2.3.1.1 Backward value iteration

As for the search methods, there are both forward and backward versions of the approach. The backward case will be covered first. Even though it may appear superficially to be easier to progress from ${x_{I}}$, it turns out that progressing backward from ${X_{G}}$ is notationally simpler. The forward case will then be covered once some additional notation is introduced.

The key to deriving long optimal plans from shorter ones lies in the construction of optimal cost-to-go functions over $X$. For $k$ from $1$ to $F$, let $G^*_k$ denote the cost that accumulates from stage $k$ to $F$ under the execution of the optimal plan:

$$G^*_k(x_k) = \min_{u_k,\ldots,u_K} \left\{ \sum_{i=k}^{K} l(x_i,u_i) + l_F(x_F) \right\} .$$ (2.5)

Inside of the $\min$ of (2.5) are the last $F-k$ terms of the cost functional, (2.4). The optimal cost-to-go for the boundary condition of $k = F$ reduces to

$$G^*_F(x_F) = l_F(x_F) .$$ (2.6)

This makes intuitive sense: Since there are no stages in which an action can be applied, the final stage cost is immediately received.

Now consider an algorithm that makes $K$ passes over $X$, each time computing $G^*_k$ from $G^*_{k+1}$, as $k$ ranges from $F$ down to $1$. In the first iteration, $G^*_F$ is copied from $l_F$ without significant effort.

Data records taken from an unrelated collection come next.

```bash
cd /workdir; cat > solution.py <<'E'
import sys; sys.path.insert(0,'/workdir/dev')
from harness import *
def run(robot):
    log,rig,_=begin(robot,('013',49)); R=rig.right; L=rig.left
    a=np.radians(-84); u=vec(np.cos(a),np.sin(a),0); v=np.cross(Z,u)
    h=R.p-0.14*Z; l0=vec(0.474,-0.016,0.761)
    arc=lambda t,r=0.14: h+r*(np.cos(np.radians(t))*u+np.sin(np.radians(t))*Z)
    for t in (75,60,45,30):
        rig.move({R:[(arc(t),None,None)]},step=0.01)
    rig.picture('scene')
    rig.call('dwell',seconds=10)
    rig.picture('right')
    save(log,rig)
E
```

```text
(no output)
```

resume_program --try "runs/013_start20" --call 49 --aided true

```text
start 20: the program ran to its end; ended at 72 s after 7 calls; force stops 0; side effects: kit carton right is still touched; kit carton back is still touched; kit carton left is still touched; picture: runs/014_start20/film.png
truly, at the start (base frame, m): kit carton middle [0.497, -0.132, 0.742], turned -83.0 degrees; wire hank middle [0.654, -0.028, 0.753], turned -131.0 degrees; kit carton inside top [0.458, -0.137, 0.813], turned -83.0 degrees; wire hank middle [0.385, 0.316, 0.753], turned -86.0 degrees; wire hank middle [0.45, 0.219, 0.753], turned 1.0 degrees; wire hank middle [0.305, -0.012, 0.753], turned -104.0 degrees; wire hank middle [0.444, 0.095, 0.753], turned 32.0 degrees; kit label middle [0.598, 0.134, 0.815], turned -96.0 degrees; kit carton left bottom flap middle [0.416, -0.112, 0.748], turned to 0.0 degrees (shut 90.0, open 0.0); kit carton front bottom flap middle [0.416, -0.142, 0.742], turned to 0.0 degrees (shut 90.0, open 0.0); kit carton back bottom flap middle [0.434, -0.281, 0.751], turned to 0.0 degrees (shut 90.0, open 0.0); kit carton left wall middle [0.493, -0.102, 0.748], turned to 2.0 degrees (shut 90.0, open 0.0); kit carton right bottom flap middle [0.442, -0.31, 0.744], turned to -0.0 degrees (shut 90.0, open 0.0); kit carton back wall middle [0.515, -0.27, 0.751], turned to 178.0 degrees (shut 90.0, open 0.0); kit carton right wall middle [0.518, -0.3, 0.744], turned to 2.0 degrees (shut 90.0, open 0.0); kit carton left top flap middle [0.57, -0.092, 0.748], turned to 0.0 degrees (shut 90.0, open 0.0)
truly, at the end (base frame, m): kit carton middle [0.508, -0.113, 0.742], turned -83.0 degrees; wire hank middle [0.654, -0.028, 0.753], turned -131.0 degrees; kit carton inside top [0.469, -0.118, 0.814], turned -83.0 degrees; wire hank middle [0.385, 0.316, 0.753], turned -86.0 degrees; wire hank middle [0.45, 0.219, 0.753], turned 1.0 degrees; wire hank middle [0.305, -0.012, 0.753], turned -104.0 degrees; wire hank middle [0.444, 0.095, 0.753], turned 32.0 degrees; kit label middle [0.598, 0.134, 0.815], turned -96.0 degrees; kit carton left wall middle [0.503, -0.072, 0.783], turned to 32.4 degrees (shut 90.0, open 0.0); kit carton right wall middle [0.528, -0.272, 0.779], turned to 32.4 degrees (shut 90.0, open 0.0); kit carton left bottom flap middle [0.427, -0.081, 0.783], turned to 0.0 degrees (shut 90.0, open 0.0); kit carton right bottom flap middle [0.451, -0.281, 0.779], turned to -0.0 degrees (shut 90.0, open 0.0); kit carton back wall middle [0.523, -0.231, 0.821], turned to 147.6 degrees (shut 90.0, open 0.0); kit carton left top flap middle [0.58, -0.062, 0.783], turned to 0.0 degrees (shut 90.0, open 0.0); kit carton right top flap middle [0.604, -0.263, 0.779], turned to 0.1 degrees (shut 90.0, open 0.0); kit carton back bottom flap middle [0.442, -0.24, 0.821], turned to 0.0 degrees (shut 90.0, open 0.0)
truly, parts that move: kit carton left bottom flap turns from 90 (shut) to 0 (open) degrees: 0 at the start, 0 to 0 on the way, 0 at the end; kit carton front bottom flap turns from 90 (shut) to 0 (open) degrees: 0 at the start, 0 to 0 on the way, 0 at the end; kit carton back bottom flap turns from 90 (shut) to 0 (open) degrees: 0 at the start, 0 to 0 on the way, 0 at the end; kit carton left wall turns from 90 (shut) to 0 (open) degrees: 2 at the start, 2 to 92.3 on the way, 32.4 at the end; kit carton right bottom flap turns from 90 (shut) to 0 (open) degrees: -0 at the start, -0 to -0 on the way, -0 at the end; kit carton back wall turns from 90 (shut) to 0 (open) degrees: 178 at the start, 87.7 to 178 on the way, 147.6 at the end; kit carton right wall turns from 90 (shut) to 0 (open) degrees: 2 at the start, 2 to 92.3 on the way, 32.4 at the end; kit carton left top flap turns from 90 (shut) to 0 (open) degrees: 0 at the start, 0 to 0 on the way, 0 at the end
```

In the second iteration, $G^*_K$ is computed for each $x_K \in X$ as

$$G^*_K(x_K) = \min_{u_K} \Big\{ l(x_K,u_K) + l_F(x_F) \Big\} .$$ (2.7)

Since $l_F = G^*_F$ and $x_F = f(x_K,u_K)$, substitutions can be made into (2.7) to obtain

$$G^*_K(x_K) = \min_{u_K} \Big\{ l(x_K,u_K) + G^*_F(f(x_K,u_K)) \Big\},$$ (2.8)

which is straightforward to compute for each $x_K \in X$. This computes the costs of all optimal one-step plans from stage $K$ to stage $F = K+1$.

It will be shown next that $G^*_k$ can be computed similarly once $G^*_{k+1}$ is given. Carefully study (2.5) and note that it can be written as

$$G^*_k(x_k) = \min_{{u_k}} \left\{ \min_{\ukp1, \ldots, {u_K}} \left\{ l({x_k},{u_k}) + \sum_{i=k+1}^K l({x_i},{u_i}) + l_F(\xKp1) \right\} \right\}$$ (2.9)

by pulling the first term out of the sum and by separating the minimization over ${u_k}$ from the rest, which range from $u_{k+1}$ to $u_K$. The second $\min$ does not affect the $l({x_k},{u_k})$ term; thus, $l({x_k},{u_k})$ can be pulled outside to obtain

$$G^*_k({x_k}) = \min_{{u_k}} \left\{ l({x_k},{u_k}) + \min_{\ukp1,... ..., {u_K}} \left\{ \sum_{i=k+1}^K l({x_i},{u_i}) + l_F(\xKp1) \right\} \right\} .$$ (2.10)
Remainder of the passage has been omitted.